The difference between diastolic and systolic pressure is called the pulse presssure.
4.
The mean arterial pressure (MAP) represents the pressure that propels blood to the
tissues.
D. Capillary blood pressure is low, ranging from 40–20 mm Hg, which protects the
capillaries from rupture, but is still adequate to ensure exchange between blood and
tissues (p. 705; Fig. 19.6).
E. Venous blood pressure changes very little during the cardiac cycle, and is low, reflecting
cumulative effects of peripheral resistance (pp. 705–706; Fig. 19.7).

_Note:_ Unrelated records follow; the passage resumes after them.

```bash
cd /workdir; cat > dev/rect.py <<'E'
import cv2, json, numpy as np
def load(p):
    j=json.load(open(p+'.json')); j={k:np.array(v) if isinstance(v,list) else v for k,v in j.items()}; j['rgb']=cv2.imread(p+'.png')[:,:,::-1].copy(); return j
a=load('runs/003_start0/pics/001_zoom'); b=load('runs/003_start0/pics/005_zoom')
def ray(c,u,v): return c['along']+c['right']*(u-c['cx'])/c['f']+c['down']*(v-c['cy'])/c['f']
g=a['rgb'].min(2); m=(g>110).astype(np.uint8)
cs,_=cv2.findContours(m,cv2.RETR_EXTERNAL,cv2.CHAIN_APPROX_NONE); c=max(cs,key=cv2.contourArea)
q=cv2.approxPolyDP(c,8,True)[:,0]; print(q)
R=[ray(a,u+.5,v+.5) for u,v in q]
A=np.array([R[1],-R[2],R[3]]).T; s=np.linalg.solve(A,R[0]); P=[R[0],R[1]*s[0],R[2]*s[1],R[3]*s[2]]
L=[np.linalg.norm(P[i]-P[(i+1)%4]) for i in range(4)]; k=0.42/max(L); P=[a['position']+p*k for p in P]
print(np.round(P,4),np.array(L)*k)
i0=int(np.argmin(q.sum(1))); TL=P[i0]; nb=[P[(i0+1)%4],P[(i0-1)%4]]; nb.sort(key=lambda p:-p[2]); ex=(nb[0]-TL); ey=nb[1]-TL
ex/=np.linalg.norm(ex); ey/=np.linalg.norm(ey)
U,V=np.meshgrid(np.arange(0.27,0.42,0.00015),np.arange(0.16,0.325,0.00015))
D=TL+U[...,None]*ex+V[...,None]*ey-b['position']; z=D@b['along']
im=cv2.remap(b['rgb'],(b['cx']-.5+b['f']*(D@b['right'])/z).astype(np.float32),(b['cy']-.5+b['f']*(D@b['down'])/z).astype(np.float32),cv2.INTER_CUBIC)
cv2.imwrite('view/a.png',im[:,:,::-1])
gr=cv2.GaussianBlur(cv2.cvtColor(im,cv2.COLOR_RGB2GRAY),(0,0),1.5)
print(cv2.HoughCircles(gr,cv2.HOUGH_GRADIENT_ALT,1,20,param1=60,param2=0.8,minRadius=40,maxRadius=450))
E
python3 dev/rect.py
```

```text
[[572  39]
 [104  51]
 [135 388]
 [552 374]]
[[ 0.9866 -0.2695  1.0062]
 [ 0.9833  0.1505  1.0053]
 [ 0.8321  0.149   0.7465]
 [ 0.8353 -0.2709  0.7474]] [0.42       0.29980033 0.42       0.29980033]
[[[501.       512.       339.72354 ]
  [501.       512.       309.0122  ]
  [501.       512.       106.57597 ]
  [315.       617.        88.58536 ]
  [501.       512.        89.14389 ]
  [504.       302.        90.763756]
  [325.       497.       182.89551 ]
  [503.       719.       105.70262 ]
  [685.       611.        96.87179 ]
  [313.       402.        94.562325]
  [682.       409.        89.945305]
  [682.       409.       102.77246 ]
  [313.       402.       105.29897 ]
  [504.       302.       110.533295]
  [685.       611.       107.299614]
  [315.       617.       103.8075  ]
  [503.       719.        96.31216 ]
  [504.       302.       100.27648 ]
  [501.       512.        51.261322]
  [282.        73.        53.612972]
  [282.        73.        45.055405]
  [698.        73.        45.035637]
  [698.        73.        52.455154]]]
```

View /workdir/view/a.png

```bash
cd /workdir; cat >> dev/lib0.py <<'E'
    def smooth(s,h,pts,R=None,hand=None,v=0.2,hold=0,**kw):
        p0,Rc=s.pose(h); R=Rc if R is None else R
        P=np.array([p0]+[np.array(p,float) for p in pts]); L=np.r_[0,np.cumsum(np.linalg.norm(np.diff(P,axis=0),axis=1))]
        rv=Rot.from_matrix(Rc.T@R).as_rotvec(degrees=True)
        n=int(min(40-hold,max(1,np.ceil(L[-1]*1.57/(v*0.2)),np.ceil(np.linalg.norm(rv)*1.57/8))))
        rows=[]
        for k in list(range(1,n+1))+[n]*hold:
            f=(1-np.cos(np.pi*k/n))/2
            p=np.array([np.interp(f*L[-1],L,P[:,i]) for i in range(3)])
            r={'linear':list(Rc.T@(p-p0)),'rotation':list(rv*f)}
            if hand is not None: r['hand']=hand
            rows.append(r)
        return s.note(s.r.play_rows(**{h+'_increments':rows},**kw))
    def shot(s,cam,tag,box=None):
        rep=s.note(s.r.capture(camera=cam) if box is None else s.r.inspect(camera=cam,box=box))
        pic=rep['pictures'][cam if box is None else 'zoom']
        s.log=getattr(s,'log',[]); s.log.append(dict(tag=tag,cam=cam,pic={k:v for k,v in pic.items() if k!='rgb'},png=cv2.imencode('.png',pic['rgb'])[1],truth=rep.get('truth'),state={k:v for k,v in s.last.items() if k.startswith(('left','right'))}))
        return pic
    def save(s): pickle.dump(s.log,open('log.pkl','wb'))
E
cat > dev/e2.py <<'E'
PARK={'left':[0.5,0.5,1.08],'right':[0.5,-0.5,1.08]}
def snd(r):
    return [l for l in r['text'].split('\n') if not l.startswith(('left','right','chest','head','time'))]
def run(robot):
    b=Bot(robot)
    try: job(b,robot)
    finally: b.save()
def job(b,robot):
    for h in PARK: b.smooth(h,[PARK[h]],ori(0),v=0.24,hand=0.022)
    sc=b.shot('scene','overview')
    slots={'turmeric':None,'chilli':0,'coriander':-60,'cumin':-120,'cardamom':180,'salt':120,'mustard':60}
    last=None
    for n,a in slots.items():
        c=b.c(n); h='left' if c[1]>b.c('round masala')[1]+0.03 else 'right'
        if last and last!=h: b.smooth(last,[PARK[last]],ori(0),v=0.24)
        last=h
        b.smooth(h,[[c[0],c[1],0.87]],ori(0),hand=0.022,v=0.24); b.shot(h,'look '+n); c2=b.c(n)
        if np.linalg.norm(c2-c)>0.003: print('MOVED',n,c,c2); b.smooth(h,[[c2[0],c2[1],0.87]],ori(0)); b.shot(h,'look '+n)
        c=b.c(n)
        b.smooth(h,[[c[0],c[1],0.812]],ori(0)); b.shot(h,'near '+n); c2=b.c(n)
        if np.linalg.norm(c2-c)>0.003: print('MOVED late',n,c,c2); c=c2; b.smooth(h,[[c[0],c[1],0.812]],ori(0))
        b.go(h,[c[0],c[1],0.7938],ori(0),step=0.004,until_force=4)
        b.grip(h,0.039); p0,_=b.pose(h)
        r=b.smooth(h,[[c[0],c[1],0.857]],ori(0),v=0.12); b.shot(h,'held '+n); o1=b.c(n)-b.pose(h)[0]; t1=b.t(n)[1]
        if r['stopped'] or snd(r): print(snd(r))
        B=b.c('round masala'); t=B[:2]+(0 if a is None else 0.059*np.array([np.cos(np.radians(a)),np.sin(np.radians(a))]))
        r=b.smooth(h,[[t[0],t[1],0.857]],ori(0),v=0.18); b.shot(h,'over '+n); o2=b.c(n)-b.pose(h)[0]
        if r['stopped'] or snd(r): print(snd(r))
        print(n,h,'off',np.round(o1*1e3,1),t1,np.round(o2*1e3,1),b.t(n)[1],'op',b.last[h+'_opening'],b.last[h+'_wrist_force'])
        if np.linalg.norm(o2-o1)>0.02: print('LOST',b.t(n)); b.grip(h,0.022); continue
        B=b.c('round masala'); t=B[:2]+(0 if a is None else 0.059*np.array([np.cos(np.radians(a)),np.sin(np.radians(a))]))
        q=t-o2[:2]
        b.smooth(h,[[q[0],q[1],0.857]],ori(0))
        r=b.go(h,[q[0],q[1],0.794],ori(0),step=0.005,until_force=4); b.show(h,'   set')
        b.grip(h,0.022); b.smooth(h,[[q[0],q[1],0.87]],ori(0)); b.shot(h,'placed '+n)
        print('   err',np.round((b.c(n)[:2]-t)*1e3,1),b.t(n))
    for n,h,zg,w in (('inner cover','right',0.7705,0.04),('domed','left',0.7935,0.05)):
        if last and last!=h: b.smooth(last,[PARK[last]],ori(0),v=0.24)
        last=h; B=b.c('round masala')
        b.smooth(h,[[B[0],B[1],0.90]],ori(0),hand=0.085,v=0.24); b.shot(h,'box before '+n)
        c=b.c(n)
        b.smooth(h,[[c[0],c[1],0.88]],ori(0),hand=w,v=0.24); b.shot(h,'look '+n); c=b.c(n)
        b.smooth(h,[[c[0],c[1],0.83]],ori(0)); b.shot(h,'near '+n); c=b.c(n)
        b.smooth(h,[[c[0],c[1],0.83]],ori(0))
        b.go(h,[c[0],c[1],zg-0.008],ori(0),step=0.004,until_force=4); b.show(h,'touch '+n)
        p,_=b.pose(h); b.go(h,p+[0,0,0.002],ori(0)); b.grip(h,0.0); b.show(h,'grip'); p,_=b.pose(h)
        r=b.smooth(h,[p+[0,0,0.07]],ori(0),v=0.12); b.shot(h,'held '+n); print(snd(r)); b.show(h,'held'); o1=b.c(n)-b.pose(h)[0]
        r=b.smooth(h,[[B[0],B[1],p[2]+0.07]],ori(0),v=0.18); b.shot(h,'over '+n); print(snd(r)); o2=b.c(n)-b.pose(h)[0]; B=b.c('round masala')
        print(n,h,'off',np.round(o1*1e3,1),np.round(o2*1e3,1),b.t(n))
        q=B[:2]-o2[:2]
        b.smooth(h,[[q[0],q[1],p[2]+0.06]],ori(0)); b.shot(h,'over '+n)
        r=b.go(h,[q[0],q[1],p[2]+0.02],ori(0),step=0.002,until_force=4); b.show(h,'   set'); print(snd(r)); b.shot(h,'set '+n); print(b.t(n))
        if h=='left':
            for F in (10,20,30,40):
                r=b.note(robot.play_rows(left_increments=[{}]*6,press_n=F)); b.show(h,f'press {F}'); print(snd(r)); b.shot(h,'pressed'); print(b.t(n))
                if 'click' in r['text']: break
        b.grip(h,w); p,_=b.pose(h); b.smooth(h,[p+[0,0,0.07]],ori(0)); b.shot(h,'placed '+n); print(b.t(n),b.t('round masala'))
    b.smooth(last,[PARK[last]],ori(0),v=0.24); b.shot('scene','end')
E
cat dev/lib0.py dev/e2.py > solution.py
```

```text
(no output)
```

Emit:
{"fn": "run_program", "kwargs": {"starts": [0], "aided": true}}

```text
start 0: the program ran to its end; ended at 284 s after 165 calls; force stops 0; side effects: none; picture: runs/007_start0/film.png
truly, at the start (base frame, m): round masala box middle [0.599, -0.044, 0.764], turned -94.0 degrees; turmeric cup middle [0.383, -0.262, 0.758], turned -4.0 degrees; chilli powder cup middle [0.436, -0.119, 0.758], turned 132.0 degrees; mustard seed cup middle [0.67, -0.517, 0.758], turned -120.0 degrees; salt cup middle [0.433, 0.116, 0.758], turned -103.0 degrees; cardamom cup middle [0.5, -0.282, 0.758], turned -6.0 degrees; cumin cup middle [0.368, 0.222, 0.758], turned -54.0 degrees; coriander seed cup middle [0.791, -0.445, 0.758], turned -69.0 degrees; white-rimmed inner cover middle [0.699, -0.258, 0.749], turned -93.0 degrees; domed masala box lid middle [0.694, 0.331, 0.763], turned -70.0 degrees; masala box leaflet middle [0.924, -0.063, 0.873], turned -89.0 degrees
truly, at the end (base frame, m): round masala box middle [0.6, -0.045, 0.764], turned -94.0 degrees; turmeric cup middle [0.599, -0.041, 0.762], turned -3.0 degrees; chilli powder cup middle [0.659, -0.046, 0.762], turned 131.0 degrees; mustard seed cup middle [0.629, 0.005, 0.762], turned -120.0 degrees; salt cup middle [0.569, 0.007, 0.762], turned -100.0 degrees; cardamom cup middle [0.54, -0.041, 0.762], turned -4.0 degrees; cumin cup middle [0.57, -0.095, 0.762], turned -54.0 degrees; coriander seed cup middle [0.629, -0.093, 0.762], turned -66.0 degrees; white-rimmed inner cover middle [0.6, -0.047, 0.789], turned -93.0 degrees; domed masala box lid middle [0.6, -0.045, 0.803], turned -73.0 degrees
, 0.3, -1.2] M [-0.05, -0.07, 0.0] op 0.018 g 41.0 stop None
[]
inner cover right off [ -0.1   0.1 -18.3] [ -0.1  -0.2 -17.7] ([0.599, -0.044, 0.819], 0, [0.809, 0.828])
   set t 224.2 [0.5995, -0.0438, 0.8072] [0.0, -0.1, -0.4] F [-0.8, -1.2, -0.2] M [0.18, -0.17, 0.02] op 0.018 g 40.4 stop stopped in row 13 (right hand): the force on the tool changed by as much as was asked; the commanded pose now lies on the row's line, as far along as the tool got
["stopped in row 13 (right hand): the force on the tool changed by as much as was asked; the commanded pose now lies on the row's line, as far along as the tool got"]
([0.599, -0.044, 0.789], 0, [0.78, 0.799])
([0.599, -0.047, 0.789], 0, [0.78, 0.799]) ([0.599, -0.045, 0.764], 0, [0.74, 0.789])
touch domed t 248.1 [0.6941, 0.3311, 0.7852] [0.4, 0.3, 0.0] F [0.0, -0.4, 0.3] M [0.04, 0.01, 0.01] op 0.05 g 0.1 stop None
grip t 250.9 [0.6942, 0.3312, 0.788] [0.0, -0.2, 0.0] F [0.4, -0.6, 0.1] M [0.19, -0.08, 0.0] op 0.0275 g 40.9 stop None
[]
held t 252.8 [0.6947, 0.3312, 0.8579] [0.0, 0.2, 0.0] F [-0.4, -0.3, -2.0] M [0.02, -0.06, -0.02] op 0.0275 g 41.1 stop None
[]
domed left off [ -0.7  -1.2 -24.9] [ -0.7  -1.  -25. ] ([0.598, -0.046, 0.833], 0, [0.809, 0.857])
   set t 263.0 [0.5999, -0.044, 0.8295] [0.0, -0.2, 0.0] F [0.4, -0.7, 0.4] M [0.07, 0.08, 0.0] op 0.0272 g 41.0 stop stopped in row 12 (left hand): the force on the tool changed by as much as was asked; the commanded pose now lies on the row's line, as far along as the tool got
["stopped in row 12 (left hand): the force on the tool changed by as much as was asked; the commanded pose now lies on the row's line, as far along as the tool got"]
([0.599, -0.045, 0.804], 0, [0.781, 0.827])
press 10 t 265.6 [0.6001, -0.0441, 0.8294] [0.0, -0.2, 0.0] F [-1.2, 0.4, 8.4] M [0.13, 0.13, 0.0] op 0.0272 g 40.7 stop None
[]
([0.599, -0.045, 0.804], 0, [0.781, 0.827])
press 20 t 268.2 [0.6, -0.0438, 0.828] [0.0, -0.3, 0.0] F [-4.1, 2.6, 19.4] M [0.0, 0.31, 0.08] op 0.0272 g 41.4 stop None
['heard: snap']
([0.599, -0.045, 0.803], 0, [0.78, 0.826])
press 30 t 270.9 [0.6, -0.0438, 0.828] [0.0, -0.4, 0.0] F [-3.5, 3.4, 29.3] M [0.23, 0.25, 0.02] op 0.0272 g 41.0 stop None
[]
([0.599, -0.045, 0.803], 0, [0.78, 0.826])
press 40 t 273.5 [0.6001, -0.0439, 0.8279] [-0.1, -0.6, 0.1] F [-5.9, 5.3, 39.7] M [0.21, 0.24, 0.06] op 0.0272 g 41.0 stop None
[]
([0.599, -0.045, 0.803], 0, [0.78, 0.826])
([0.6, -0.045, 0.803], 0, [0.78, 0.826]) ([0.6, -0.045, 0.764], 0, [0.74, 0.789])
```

VIII. Maintaining Blood Pressure (pp. 706–713; Figs. 19.8–19.12; Table 19.2)
A. Blood pressure varies directly with changes in blood volume and cardiac output, which
are determined primarily by venous return and neural and hormonal controls (p. 706; Fig.
19.8).
B. Short-term neural controls of peripheral resistance alter blood distribution to meet
specific tissue demands, and maintain adequate MAP by altering blood vessel diameter
(pp. 706–709; Fig. 19.9).
1.
The vasomotor center is a cluster of sympathetic neurons in the medulla that controls
changes in the diameter of blood vessels.
2.
Baroreceptors detect stretch and send impulses to the vasomotor center, inhibiting its
activity and promoting vasodilation of arterioles and veins.
3.
Chemoreceptors detect a rise in carbon dioxide levels of the blood, and stimulate the
cardioacceleratory and vasomotor centers, which increases cardiac output and
vasoconstriction.
4.
The cortex and hypothalamus can modify arterial pressure by signaling the
medullary centers.
C. Chemical controls influence blood pressure by acting on vascular smooth muscle or the
vasomotor center (p. 709; Table 19.2).
1.
Norepinephrine and epinephrine promote an increase in cardiac output and
generalized vasoconstriction.
2.
Atrial natriuretic peptide acts as a vasodilator and an antagonist to aldosterone,
resulting in a drop in blood volume.
3.
Antidiuretic hormone promotes vasoconstriction and water conservation by the
kidneys, resulting in an increase in blood volume.
4.
Angiotensin II acts as a vasoconstrictor, as well as promoting the release of
aldosterone and antidiuretic hormone.
5.
Endothelium-derived factors promote vasoconstriction, and are released in response
to low blood flow.
6.
Nitric oxide is produced in response to high blood flow or other signaling molecules,
and promotes systemic and localized vasodilation.
7.
Inflammatory chemicals, such as histamine, prostacyclin, and kinins, are potent
vasodilators.
8.
Alcohol inhibits antidiuretic hormone release and the vasomotor center, resulting in
vasodilation.
D. Long-Term Mechanisms (p. 710; Figs. 19.10–19.11)
1.
The direct renal mechanism counteracts an increase in blood pressure by altering
blood volume, which increases the rate of kidney filtration.
2.
The indirect renal mechanism is the renin-angiotensin mechanism, which counteracts
a decline in arterial blood pressure by causing systemic vasoconstriction.